Salut ! C’est encore moi. Je me permets de commencer par une référence culturelle si rebattue et paresseuse qu’elle nécessitera d’abord un paragraphe entier explicitement pour admettre ce détail-ci et pour l’exposer immédiatement à une dose bien calculée de l’impitoyable dédain, ainsi blanchissant toute sa platitude et me soustrayant sans égratignure d’un embarras stylistique qui paraissait presque inévitable. Comme tu vois, je ne me soucie pas du tout du fait que ceci soit un télégramme, donc, il faudrait être succinct, bref et précis. Il faudrait. Mais je m’en fiche.
Car c’est un télégramme dans un format que j’ai défini, sur le papier en-tête que j’ai inventé moi-même, et composée selon les règles que j’ai moi-même établies. C’est un télégramme que, initialement, je ne voulais pas écrire, mais mon ami a insisté, il m’a poussé, m’a persuadé de le faire et maintenant, il me regarde, assis devant moi comme ça au comptoir dans ce petit bureau de poste où il sent la cire à cacheter et le papier kraft et où nous sommes allés juste avant la fermeture pour que je puisse faire ce que je ne voulais pas faire — c’était censé être une joke, enfin — il me regarde longuement, et je vois dans ses yeux le doute, le regret et l’horreur s’enchaîner à mesure qu’il aperçoit le texte déborder la feuille et ma main continuer sur la table en visant de bientôt passer au plancher. Mais je pense que j’ai quand même raison, parce que c’est en écrivant ce télégramme que j’ai découvert qu’il s’agissait d’un télégramme bien spécial.
… c’est un télégramme qui me contient, qui te contient, qui nous contient. C’est un télégramme qui dit, dans la langue dont le présent, le passé et le futur tous entiers eux-mêmes sont les mots, qui dit je t’aime, qui dit je t’aimerai toujours, un télégramme qui existe, comme l’univers, qui existait, même quand elle n’a pas encore été écrite, dans la forme d’une singularité primordiale d’où tous ses mots sont sortis, un télégramme qui existera toujours, même si on perdra le texte, on oubliera à lire, on asséchera les fleuves, on dynamitera les barrages, on arrêtera de produire d’électricité pour soutenir les serveurs de Google et d’Apple, même si on finira par se réfugier sous la terre après s’être effacé avec des missiles nucléaires de sa surface.

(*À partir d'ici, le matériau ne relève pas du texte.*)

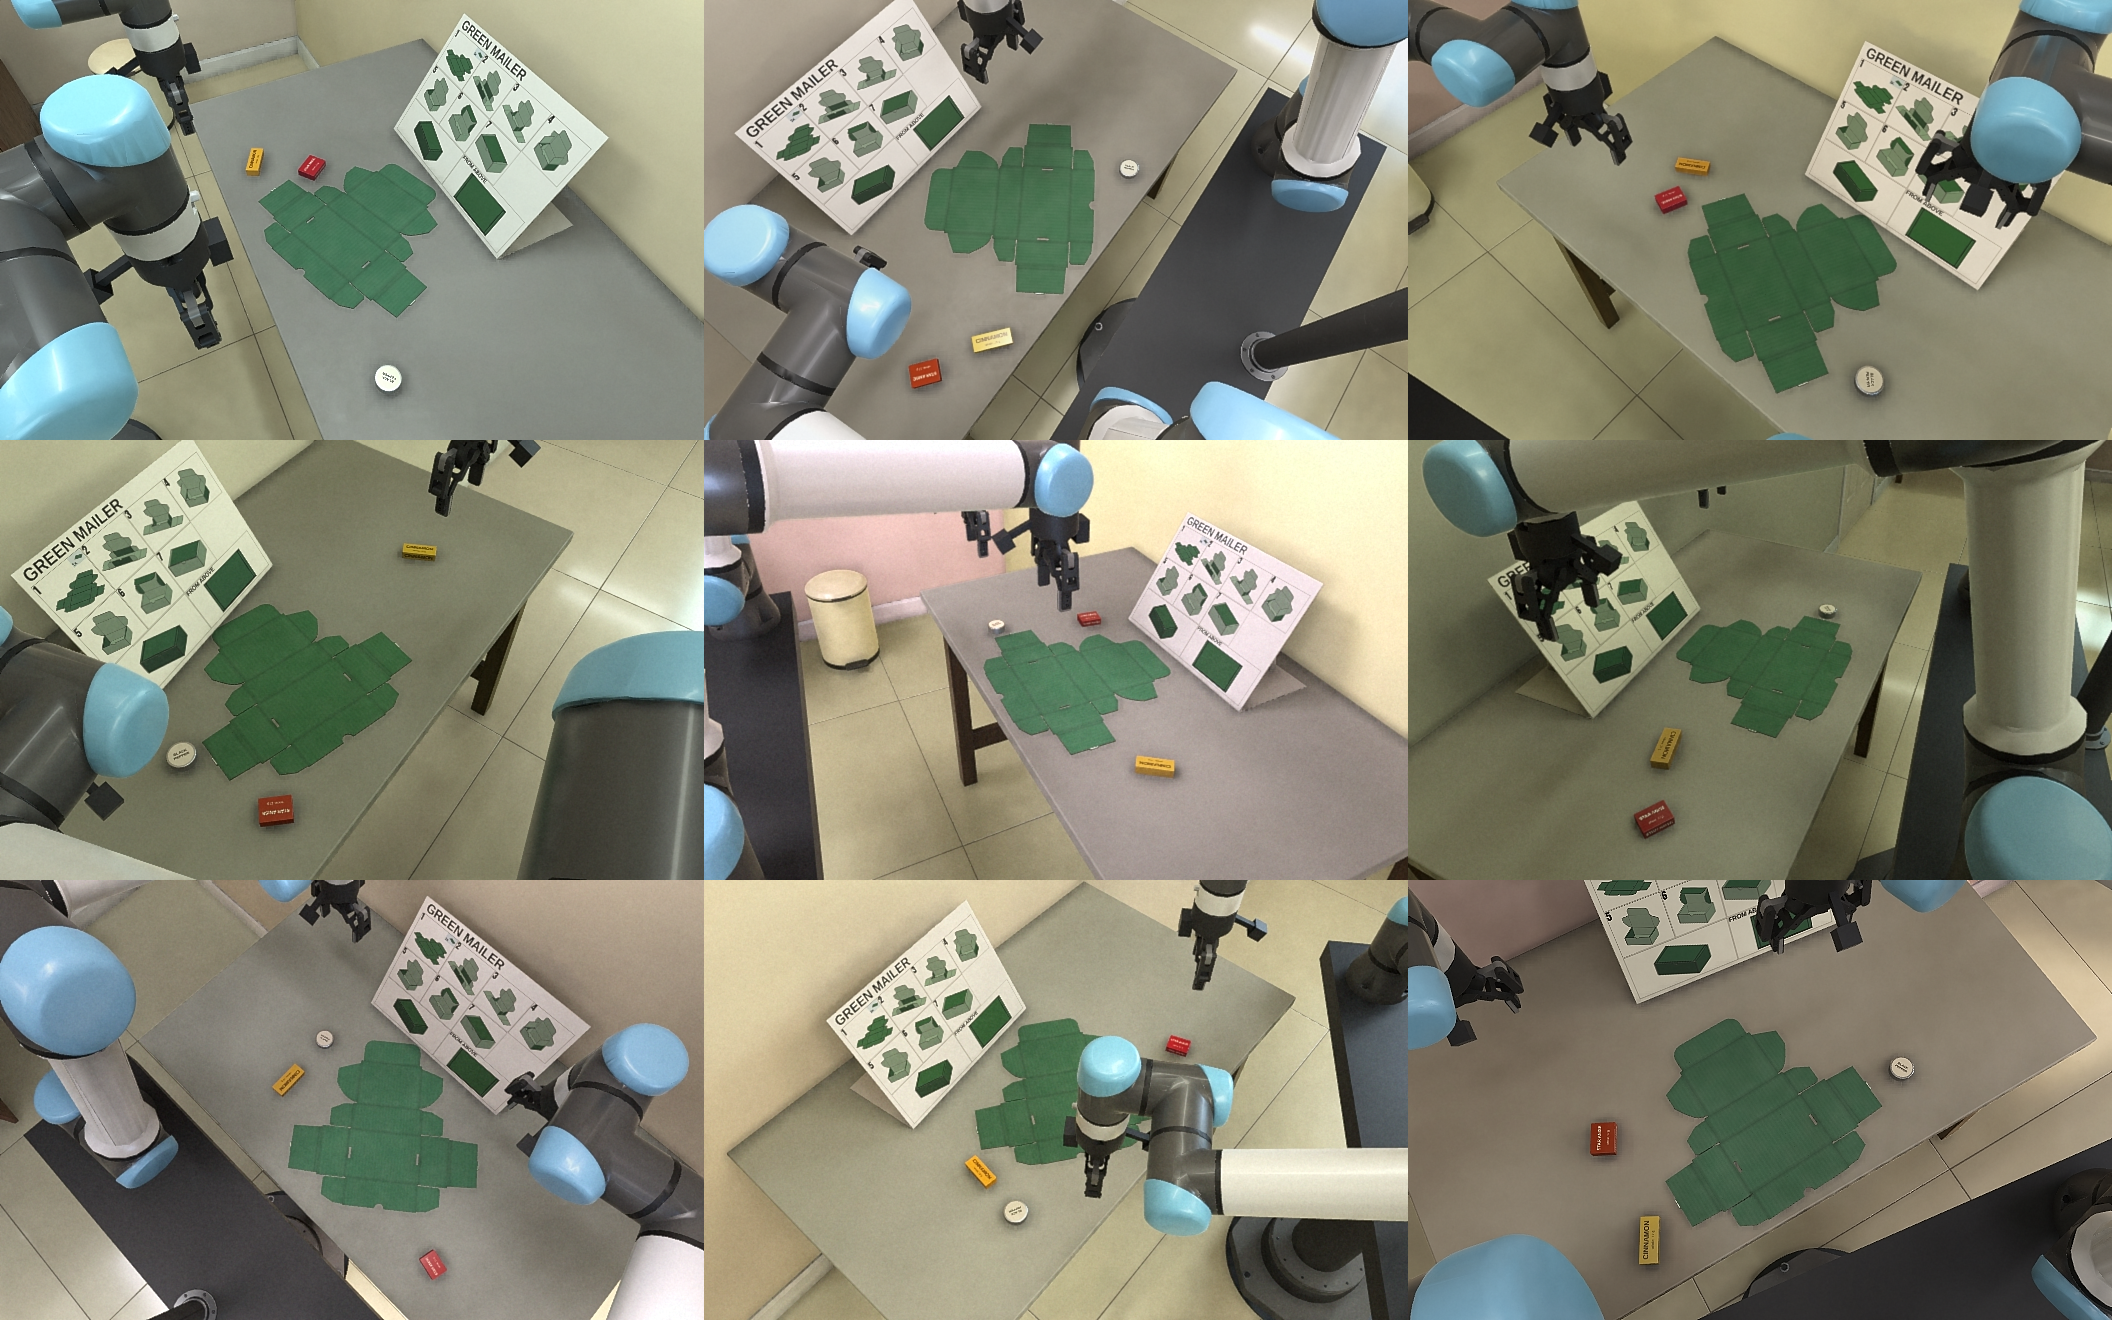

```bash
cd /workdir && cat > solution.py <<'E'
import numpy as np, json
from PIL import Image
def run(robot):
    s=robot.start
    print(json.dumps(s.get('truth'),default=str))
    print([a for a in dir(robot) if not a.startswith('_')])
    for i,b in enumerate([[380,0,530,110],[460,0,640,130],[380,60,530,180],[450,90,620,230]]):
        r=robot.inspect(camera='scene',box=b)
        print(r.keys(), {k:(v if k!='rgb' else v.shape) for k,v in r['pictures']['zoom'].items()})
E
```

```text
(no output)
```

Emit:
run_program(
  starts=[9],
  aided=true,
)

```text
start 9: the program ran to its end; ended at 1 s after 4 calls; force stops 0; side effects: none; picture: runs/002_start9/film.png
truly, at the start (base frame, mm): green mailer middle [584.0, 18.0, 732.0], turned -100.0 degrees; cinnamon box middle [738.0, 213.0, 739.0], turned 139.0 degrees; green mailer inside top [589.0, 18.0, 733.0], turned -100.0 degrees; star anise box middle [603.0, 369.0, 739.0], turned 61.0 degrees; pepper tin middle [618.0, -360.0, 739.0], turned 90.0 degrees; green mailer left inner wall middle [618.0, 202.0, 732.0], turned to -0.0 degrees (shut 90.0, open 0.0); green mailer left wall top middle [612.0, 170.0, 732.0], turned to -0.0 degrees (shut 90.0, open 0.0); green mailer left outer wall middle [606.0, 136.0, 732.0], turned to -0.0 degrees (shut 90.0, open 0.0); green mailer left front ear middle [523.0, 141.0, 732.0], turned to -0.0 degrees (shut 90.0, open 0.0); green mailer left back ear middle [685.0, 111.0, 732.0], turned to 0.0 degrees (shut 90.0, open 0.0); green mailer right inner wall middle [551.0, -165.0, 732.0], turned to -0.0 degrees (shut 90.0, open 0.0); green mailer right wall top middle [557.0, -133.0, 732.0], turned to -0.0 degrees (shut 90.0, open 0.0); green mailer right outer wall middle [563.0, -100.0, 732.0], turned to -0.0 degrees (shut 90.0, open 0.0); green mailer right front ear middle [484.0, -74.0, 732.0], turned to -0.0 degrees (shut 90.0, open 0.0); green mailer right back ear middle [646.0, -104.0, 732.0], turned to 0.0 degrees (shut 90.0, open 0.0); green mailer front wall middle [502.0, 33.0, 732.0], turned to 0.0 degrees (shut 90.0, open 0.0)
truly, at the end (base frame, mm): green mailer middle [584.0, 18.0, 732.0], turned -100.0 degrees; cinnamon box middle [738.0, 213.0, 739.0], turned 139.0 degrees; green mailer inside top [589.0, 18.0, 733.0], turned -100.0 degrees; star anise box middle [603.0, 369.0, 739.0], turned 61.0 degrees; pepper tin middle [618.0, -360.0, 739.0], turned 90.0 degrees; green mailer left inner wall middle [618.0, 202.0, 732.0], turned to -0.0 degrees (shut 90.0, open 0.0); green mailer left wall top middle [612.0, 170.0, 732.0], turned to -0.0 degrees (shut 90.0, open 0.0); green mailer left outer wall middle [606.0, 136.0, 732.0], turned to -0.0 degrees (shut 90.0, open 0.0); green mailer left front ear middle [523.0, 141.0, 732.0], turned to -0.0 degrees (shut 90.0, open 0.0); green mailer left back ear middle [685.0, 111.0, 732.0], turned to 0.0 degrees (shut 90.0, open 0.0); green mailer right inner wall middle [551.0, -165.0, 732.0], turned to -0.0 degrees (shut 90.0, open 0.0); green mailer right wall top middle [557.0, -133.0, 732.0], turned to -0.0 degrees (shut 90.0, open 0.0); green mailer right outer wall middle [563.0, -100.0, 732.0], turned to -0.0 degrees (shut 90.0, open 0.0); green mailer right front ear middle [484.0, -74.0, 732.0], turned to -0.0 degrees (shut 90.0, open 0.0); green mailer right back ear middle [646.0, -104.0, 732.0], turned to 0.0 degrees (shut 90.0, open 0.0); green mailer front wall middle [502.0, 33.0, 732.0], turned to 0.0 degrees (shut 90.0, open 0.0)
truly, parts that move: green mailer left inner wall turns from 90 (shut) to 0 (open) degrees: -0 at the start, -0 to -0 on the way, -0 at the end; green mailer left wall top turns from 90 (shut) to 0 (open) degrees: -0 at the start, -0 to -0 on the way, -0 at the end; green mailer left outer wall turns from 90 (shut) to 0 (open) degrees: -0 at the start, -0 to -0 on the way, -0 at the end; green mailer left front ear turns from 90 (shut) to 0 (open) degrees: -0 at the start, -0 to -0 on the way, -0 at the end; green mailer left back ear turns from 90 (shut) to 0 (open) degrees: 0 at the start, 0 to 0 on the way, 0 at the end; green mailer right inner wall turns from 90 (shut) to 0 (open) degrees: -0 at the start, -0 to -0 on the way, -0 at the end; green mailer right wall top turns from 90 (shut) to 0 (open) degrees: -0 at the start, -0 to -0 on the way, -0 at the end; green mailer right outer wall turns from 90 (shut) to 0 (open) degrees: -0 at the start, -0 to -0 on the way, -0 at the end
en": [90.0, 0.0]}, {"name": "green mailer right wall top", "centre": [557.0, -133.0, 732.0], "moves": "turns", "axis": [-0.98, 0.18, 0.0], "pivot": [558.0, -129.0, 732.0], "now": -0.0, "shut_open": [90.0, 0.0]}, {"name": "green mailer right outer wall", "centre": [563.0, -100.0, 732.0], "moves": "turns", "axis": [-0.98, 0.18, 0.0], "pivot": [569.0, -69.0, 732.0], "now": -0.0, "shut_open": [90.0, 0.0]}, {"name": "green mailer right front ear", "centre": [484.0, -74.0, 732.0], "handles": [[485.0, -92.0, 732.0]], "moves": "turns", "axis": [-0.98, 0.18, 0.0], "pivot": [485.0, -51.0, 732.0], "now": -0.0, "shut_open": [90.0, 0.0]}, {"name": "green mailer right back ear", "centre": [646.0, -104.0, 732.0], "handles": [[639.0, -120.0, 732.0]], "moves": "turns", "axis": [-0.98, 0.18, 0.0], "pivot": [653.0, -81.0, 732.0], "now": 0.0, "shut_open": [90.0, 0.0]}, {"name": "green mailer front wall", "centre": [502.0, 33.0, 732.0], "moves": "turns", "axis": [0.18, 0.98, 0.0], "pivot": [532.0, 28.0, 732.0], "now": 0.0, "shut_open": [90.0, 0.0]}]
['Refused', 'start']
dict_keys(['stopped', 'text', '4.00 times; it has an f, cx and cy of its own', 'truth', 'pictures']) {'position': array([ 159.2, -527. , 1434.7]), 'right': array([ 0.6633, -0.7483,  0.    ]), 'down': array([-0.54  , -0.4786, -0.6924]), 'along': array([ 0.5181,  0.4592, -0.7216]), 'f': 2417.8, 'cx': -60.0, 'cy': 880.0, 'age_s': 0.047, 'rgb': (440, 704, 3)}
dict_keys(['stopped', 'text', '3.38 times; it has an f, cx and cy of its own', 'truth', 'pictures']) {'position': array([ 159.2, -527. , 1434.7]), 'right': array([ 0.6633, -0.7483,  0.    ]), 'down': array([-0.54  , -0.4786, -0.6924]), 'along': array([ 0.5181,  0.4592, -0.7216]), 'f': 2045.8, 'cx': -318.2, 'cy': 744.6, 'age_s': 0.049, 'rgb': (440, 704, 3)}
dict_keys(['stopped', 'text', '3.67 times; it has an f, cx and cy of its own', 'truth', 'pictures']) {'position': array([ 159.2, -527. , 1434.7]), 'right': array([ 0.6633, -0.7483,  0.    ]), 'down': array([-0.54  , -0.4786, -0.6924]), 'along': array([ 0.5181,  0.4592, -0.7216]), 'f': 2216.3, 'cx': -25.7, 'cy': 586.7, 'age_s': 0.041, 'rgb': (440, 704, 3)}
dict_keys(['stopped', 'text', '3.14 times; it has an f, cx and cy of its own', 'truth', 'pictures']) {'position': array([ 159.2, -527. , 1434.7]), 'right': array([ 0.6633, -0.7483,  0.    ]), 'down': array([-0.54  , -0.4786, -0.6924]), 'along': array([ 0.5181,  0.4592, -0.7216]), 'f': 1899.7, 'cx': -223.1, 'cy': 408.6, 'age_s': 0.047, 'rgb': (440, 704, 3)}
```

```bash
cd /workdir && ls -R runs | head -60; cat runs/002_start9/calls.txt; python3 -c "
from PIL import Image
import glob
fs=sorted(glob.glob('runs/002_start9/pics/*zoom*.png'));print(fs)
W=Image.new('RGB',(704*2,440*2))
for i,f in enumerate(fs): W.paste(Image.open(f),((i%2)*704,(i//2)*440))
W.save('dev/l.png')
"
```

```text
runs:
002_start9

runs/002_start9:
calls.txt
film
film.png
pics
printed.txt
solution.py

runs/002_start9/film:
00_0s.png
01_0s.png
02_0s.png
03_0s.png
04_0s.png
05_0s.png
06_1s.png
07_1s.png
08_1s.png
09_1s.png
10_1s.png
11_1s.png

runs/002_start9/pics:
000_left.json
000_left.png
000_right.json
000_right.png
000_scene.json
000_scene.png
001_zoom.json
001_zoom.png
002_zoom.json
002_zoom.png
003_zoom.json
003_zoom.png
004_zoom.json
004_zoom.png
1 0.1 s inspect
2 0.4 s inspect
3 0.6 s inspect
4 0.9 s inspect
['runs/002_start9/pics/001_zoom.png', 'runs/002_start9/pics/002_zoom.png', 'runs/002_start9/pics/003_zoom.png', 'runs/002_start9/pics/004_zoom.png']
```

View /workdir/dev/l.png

C’est un télégramme qui arrive plus vite qu’un télégramme, plus vite que les lèvres tremblantes sur le visage rougeaud de gêne de l’expéditeur la dictent d’une manière la plus monotone et indifférente possible, plus vite que les yeux d’une opératrice, ronds et calmes sur le visage joli et sainement rosâtre, comme si tiré d’un film d’animation, la relisent d’une manière la plus distanciée et neutre possible, plus vite que ses caractères apparaissent sur la bande en papier qui courbe, qui forme des boucles, qui ne suffit pas, elle est plus vite que les mains d’un facteur qui l’apporte — ou, plutôt, un facteur qu’elle apporte, empêtré dans son contenu et y battant comme un poisson dans le filet — c’est un télégramme qui surpasse la vitesse de la lumière tout en respectant la théorie de la relativité générale, car elle se lit et s’écrit au même instant, par la même conscience représentée par ses deux agents, égarés dans les espaces et dans les temps d’une manière totalement égalitaire et intriqués d’une manière absolument désespérée.
Ceci est une lettre d’amour d’un gars longiligne et étique, qui est allongé dans son lit un beau matin d’automne, quand les cieux sont bleu foncé comme les eaux des Grands Lacs, avec de grands épais nuages dorés comme les gâteaux faits-maison à la recette secrète de la grand-mère, un matin d’automne quand l’air est fraîche, mais pas froid, transparent et immobile, mais comme si doté d’une puissance d’emporter tous les objets et les personnes qu’il contient, comme les vagues sereines de la mer. Ceci est une lettre d’amour de ce gars à une fille qui vit dans un autre coin de l’univers, qui se réveille par un autre matin d’une autre automne, avec d’autres couleurs et d’autres températures, qui laisse ses jambes, très minces et très pâles, pendre du lit et qui attarde une seconde, puis une autre, puis une autre encore, en écoutant les bruits dans la pièce adjointe, et, même si l’on est incliné en faveur d’une de deux hypothèses, il est sacrément difficile à dire en l’observant de l’extérieur, si elle tente, avec un effort doux et un espoir caché d’échec, de distinguer les pleurs de son bébé ou si, plutôt, elle essaie désespérément d’attraper les dernières vagues de ce qui constitue le tissu du monde, lui apportant, comme des épaves sur les plages vides du réel, les fragments d’un discours amoureux.